The owner of the Honolulu Star-Bulletin had announced that, in return for a cash payout, it would close its paper and dissolve its JOA with the larger Honolulu Advertiser. After the courts stepped in, the Star-Bulletin was put up for sale
The Star-Bulletin then — like the P-I today — had no presses, no advertising sales force and no circulation network. "It was essentially a startup business," said Wayne Cahill of the Hawaii Newspaper Guild.
But Black stepped in when no one else in the industry would, buying the paper for $10,000 and building up the business and production end from scratch. Kendall, who headed Black's Hawaii operations at the time, says it wouldn't have happened if the company hadn't also been able to buy an Oahu weekly with presses that became the foundation for the Star-Bulletin's new printing operation.
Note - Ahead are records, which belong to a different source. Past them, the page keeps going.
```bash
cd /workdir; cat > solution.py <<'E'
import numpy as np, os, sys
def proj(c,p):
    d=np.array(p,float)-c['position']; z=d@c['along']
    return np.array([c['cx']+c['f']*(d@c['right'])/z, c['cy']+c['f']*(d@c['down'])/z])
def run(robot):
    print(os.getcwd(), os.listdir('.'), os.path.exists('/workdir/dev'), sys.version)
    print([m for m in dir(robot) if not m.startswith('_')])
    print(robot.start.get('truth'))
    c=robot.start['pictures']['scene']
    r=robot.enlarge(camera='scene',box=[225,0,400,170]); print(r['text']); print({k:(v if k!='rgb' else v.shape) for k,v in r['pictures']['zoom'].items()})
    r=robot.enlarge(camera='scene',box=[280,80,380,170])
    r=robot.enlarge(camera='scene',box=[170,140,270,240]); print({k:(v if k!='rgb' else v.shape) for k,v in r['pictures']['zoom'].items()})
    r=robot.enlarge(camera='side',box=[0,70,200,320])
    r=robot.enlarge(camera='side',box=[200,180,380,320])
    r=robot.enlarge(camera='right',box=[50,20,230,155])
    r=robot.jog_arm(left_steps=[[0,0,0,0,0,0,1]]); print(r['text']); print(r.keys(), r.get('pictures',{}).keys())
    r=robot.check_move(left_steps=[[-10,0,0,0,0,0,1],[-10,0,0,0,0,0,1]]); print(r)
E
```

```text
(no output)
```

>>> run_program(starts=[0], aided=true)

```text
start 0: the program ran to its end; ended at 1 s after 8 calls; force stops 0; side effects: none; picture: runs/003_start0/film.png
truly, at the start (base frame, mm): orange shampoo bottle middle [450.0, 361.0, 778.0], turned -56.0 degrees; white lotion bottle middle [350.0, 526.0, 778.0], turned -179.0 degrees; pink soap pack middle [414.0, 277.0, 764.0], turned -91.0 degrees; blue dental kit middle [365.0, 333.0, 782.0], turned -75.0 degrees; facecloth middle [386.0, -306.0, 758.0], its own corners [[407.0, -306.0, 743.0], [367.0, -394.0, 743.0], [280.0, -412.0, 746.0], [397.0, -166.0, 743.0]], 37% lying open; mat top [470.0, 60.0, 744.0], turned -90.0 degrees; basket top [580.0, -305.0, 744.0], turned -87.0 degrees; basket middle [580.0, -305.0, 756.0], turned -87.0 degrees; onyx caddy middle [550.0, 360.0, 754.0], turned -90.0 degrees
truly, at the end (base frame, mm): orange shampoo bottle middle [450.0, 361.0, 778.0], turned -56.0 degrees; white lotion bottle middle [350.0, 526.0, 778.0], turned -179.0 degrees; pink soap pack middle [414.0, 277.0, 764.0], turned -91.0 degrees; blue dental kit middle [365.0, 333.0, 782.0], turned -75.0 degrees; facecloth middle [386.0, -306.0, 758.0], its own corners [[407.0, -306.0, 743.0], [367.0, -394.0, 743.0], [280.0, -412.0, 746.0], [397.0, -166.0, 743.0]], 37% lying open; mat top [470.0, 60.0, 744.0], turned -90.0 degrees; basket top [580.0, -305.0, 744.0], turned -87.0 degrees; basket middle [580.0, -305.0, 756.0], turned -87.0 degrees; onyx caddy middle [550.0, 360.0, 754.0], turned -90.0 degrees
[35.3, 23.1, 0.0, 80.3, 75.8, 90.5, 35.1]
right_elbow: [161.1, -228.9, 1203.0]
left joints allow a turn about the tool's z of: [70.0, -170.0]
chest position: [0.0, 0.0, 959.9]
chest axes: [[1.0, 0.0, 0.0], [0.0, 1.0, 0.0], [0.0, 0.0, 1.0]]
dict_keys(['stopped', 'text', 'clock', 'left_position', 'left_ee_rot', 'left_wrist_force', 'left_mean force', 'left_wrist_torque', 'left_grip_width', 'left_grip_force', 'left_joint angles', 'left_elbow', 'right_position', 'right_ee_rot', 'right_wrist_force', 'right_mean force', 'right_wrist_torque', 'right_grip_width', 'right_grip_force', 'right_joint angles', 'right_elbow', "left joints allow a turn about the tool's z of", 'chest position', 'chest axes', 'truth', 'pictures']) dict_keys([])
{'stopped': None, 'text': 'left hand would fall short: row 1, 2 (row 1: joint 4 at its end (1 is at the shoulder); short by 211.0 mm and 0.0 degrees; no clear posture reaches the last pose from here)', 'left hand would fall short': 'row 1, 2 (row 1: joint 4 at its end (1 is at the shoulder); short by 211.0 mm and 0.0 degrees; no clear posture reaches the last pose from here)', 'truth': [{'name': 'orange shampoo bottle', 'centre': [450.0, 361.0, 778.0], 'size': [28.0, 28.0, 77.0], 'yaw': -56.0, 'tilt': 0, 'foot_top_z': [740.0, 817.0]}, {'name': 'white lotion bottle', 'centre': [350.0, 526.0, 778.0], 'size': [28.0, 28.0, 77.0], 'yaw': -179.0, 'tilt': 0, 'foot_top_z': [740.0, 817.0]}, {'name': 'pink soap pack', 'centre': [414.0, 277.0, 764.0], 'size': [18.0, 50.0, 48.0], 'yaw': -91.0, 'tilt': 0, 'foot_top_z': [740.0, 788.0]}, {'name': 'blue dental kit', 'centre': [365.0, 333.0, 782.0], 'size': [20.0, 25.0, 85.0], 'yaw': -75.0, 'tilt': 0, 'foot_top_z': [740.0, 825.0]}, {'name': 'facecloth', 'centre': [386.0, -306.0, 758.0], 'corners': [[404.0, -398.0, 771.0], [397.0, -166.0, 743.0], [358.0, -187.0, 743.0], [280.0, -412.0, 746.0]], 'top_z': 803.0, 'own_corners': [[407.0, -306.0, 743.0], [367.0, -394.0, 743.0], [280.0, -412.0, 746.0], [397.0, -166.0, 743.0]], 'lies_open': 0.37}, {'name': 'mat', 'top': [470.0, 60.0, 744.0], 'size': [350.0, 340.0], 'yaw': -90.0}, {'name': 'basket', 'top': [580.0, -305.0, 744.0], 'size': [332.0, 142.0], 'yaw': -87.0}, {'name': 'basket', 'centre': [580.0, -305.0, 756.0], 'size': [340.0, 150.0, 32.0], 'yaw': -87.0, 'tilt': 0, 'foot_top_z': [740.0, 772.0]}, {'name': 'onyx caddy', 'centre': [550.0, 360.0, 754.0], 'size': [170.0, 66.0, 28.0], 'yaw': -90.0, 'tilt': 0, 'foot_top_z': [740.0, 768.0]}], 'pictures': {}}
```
In almost every other U.S. city, the dissolution of a JOA has meant the death of a paper. In Honolulu, the Star-Bulletin survives.
Black could do the same thing in Seattle, Brown and others say. The Times-Hearst arbitration agreement acknowledges Hearst could still collect its 32 percent of The Times' profits, even if it sells the P-I to a buyer willing to publish the paper outside the JOA.
Kendall said he doesn't know whether the Kent press Black acquired as part of the King County Journal Newspapers purchase is big enough to print the P-I. What's more, he said, he hasn't asked: "In this region, our focus is on community newspapers."
But others say it would be possible, perhaps by adding capacity at Kent and contracting out part of the press run.
"It's a business opportunity he [Black] might well be interested in," said Cahill, who once worked in The Times' circulation department.
The Seattle situation isn't identical to Honolulu's. For one, powerful political forces in Hawaii lined up to save the Star-Bulletin. That hasn't happened — at least not yet in Seattle.
Publishing the P-I would require a huge investment on Black's part, not just in equipment but in people, said John Morton, a leading national newspaper analyst.
"It would be a very daunting prospect," he said.